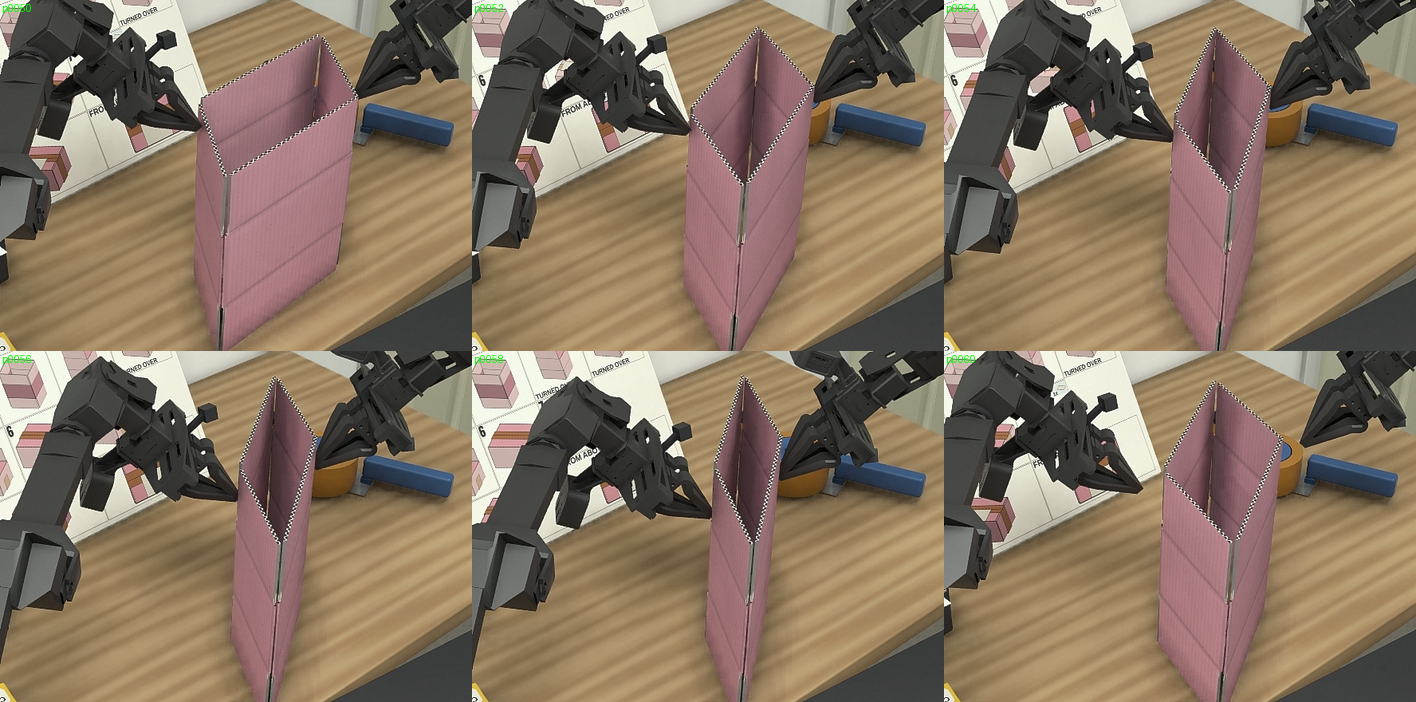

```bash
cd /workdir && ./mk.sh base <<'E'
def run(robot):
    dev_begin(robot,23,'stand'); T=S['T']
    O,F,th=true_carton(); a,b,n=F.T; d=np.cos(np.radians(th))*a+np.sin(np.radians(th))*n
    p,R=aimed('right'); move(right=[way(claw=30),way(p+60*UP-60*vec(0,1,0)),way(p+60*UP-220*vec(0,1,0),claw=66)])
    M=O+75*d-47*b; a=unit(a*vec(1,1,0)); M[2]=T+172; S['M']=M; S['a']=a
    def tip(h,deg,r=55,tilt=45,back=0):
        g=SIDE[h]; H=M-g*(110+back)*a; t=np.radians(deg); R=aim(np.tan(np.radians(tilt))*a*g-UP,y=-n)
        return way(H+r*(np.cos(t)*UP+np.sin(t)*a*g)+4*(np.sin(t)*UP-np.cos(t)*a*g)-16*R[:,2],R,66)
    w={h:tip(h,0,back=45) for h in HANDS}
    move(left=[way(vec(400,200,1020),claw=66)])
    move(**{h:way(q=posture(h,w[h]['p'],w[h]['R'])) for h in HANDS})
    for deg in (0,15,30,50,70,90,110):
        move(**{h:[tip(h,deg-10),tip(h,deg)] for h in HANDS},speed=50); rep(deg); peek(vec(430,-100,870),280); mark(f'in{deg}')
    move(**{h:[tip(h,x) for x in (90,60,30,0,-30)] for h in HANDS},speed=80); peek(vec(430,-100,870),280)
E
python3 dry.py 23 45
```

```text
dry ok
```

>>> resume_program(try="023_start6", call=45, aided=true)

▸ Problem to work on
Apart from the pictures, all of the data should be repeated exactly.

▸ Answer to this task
```bash
cd /workdir && ./mk.sh base <<'E'
def run(robot):
    dev_begin(robot,23,'stand'); T=S['T']
    O,F,th=true_carton(); a,b,n=F.T; d=np.cos(np.radians(th))*a+np.sin(np.radians(th))*n
    p,R=aimed('right'); move(right=[way(claw=30),way(p+60*UP-60*vec(0,1,0)),way(p+60*UP-220*vec(0,1,0),claw=66)])
    M=O+75*d-47*b; a=unit(a*vec(1,1,0)); M[2]=T+172; S['M']=M; S['a']=a
    def tip(h,deg,r=55,tilt=45,back=0):
        g=SIDE[h]; H=M-g*(110+back)*a; t=np.radians(deg); R=aim(np.tan(np.radians(tilt))*a*g-UP,y=-n)
        return way(H+r*(np.cos(t)*UP+np.sin(t)*a*g)+4*(np.sin(t)*UP-np.cos(t)*a*g)-16*R[:,2],R,66)
    w={h:tip(h,0,back=45) for h in HANDS}
    move(left=[way(vec(400,200,1020),claw=66)])
    move(**{h:way(q=posture(h,w[h]['p'],w[h]['R'])) for h in HANDS})
    for deg in (0,15,30,50,70,90,110):
        move(**{h:[tip(h,deg-10),tip(h,deg)] for h in HANDS},speed=50); rep(deg); peek(vec(430,-100,870),280); mark(f'in{deg}')
    move(**{h:[tip(h,x) for x in (90,60,30,0,-30)] for h in HANDS},speed=80); peek(vec(430,-100,870),280)
E
python3 dry.py 23 45
```

```text
dry ok
```

>>> resume_program(try="023_start6", call=45, aided=true)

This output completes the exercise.